My throat is so unbelievably tight, I can’t move, I can barely breathe. It’s all too messy to navigate, there’s too much here. I must have it tangled up somehow. Hot tears well up along my eyes, frustrated and helpless.

“Miss Vigil,” a small voice croaks behind me, and I turn, startled from my thoughts.

Whoever he is, he’s not dressed for this event. A rail-thin old man with large glasses stands in the hallway, looking lost. He’s wearing a bathrobe; his socks are crumpled around his ankles. The arch in his brow looks familiar, but I don’t think I’ve ever met him.

“Hi, sorry,” I sigh, trying my best to hold my sour mood in at yet another delay. It’s not the first time a Channel 6 viewer recognized me and stopped to say hello.

“I don’t know who else to turn to,” he says, shaking his head at the ground. Maybe he just got off the elevator at the wrong floor, I guess I can help him figure out how to get back to where he’s supposed to be.

He takes my hand. His wrinkled skin is soft, his grip shaky, but he holds onto me urgently. “Ellis is in trouble.”

My heart stops.

“What can I even do?” I start to ask when my eye falls on the bottom row service button to the basement levels.

I don’t think. I just move. I squeeze Ellis’s dad’s hand and pull him into the elevator with me. I tap my phone against the panel inside the elevator, hitting the bottom floor button labeled “Executive Access Only.”

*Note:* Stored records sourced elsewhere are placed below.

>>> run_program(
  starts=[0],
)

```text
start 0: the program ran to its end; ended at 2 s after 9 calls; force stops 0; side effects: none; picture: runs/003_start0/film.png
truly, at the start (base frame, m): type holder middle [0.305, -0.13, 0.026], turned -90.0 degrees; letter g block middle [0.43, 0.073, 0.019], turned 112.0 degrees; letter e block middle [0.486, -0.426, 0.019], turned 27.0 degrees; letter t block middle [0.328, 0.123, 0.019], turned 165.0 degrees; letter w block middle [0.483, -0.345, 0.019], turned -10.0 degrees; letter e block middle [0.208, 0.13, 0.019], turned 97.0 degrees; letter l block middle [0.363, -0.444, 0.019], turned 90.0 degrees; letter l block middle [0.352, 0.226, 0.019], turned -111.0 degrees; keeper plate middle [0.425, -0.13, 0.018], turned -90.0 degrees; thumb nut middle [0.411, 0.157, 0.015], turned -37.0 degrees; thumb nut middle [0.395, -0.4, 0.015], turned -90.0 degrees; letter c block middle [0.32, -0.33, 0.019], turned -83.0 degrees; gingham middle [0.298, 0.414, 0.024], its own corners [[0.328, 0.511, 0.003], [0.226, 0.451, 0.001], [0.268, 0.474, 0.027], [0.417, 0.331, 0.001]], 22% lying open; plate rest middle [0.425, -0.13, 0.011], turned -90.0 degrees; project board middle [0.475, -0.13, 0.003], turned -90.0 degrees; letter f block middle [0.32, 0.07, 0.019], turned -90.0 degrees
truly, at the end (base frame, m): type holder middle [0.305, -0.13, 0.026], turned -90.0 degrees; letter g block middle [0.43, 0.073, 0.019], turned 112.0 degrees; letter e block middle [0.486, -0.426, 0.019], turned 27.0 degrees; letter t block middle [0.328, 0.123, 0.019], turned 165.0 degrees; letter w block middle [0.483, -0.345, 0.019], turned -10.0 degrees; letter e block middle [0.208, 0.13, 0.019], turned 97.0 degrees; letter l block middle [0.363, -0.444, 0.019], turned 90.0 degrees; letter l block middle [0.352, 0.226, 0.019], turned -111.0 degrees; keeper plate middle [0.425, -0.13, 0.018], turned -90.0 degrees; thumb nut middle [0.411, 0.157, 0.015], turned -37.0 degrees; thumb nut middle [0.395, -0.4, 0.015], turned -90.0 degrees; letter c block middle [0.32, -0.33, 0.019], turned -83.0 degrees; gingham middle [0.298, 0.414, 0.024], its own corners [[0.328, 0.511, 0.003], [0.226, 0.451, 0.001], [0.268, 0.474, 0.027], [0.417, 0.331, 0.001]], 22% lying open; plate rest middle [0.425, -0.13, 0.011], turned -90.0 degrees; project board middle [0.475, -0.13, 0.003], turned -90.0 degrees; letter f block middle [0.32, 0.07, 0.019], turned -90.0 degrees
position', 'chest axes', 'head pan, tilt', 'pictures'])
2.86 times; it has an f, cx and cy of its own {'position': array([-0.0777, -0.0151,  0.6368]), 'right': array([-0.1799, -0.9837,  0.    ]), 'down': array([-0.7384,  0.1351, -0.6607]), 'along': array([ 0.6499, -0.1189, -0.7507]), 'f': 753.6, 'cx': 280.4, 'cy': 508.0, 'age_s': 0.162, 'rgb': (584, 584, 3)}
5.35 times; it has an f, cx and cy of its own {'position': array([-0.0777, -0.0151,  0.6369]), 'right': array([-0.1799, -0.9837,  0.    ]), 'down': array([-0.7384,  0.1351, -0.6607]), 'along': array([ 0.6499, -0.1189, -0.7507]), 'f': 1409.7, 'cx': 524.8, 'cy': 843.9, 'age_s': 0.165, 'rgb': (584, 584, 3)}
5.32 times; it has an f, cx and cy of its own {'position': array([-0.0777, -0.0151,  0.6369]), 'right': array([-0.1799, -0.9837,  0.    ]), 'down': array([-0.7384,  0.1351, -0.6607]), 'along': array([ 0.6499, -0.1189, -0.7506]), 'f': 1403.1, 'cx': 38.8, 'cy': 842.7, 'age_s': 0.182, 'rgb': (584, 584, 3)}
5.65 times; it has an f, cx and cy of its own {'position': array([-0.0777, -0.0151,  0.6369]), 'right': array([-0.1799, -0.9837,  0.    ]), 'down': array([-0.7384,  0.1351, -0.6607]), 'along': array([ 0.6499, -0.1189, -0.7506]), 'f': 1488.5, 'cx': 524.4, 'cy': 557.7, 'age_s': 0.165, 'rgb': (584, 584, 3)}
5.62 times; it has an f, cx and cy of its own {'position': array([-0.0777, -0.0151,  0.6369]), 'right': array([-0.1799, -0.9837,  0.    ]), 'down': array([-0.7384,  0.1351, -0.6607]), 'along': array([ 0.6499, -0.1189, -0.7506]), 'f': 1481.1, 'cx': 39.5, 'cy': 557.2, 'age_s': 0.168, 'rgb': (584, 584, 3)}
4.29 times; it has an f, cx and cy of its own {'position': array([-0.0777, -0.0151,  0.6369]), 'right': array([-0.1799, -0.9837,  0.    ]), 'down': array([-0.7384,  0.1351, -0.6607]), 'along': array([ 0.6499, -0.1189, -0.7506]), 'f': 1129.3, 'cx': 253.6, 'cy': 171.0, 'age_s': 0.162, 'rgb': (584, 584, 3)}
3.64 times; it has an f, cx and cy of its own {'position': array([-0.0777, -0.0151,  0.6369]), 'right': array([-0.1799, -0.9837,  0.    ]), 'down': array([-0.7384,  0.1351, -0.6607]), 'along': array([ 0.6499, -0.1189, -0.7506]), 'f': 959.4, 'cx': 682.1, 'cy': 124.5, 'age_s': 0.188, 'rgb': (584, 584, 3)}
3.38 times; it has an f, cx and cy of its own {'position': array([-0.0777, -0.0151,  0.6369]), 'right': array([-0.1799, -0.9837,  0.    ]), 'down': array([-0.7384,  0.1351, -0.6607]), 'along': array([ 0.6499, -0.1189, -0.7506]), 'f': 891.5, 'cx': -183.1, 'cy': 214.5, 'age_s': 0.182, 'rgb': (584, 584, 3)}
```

It lights up. Something awful curls in my stomach as the doors shutter, and it takes us down.

The elevator jolts as it descends quickly, Maestro holds on tight to my other hand. It’s only a few floors underground before it slows at the bottom.

I hold my breath. I know it before I see it with my eyes, but the impact feels like a gut punch regardless.

It’s the same laboratory I saw with Ellis that night, from a different angle. The elevator lets us off at a catwalk overlooking a large room full of pipes and strange looking equipment.

In the center of the room, there’s one of those large tanks full of foggy liquid, a dark shape shifting restlessly inside. Dread pools in my stomach.

Maestro lets go of my hand and shuffles out of the elevator, his slippers scraping against the metal grate flooring.